One way she did that was to unveil a new capsule line called féng—a word that encompasses the Chinese words for “meet” and “sew.” An homage to high craftsmanship, these entirely handmade pieces played up visible stitching, appliqué, embroidery and inside-out constructions.

Wang described her work for spring as “weaving together the texture of the years, in an easy way.”That might mean picking up on the cracks or patina of ceramics and rendering them in textile, or taking pajama-light silk and using a 2,000 year-old ancestral technique to tug tiny threads so they pucker just so, before being dyed denim blue. There seemed to be a new maturity—or perhaps a newfound confidence—in laddered openwork polo knits and suiting with raw edges. Aqua denim was hand-dyed to mimic the ribbing on plants.

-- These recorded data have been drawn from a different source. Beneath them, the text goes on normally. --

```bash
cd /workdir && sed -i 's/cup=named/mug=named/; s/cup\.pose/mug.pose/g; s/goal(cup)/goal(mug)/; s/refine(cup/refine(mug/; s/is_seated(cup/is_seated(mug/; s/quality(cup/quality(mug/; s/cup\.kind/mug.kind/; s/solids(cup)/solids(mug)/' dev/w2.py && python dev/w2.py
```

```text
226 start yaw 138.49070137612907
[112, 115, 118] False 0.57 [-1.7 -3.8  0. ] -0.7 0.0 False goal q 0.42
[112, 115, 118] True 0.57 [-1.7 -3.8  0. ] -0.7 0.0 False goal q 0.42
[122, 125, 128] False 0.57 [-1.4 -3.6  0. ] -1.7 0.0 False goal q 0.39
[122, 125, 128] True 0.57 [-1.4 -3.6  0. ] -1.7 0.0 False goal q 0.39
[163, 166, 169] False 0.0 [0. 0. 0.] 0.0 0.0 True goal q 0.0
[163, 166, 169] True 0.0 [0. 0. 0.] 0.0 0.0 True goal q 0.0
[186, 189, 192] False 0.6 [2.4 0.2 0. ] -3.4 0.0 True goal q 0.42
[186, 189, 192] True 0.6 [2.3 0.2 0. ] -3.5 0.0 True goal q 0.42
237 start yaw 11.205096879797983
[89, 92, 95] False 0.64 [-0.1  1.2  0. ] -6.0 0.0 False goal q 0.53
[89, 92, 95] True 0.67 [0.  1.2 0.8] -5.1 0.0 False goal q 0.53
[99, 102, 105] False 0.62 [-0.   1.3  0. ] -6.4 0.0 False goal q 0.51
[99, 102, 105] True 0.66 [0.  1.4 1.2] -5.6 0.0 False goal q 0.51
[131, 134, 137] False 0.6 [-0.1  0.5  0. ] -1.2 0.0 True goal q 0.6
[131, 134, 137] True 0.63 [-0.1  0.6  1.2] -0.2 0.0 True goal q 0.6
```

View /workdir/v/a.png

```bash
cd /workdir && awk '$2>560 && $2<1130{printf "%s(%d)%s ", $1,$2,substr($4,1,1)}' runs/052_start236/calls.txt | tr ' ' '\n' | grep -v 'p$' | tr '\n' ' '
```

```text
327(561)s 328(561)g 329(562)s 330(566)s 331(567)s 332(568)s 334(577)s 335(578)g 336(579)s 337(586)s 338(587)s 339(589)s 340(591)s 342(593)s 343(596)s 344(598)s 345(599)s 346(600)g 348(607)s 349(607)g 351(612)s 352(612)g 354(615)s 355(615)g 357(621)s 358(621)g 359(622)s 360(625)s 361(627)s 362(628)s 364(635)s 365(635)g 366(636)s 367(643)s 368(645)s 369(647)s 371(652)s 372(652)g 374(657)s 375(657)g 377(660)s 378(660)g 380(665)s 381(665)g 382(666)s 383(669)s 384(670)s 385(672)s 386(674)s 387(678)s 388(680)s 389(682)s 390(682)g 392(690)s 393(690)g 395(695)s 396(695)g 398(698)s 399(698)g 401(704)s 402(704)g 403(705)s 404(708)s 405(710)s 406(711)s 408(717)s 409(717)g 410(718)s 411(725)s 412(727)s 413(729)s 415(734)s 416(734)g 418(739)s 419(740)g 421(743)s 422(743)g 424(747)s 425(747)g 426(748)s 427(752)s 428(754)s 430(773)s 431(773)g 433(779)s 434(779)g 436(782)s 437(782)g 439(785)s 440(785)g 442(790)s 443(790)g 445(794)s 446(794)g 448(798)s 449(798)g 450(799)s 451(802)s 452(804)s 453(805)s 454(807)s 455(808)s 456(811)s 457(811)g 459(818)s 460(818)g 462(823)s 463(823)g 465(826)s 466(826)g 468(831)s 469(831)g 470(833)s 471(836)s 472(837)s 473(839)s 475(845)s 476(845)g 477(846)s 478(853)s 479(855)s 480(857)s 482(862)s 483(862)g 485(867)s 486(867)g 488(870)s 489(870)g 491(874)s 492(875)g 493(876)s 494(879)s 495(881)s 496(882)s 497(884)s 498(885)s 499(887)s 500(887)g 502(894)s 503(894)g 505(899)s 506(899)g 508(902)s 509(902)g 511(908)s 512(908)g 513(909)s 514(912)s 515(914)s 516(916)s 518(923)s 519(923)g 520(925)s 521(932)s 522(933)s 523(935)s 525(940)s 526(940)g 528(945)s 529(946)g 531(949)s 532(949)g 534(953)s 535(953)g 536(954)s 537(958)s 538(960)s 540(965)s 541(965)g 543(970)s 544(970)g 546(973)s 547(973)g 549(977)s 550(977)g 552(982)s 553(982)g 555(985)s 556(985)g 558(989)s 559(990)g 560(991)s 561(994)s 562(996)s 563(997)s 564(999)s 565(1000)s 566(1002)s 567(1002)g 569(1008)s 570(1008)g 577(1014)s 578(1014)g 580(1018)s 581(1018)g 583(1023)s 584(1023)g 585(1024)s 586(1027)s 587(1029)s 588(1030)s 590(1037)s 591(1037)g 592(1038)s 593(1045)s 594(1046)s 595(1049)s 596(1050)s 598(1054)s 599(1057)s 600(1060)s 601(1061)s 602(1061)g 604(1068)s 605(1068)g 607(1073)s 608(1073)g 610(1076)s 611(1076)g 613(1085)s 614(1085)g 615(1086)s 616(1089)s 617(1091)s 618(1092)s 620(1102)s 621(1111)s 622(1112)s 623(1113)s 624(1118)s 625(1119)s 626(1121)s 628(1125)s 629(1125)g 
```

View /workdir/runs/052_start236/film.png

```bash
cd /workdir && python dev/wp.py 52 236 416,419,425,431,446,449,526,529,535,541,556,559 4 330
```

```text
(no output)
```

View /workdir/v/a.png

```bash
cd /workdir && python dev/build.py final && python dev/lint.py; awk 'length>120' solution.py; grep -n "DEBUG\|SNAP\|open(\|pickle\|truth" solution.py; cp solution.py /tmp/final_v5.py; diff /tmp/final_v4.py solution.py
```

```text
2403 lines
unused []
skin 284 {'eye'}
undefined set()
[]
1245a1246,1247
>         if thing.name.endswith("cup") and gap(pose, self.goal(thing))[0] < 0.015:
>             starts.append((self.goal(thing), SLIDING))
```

Speaking of nature, Wang worked bamboo into clever mesh tops or cute little leather-free handbags, also under the féng label. A collector of ancient things and crafts, she wrapped up amphorae like handbags, and sent them out tucked under models’ arms not as something precious, but with the ease of a football. Once again, the designer rocked out on futuristic footwear: like moon boots from a sci-fi fantasy, towering shells slipped over UGG Tasman shoes that were finished with imperfections recalling the crackled finish of fired porcelain.

Wang often says she wants to create a new kind of bridge between East and West, past and future. With this collection, she seemed to make strides in speaking to a broader audience.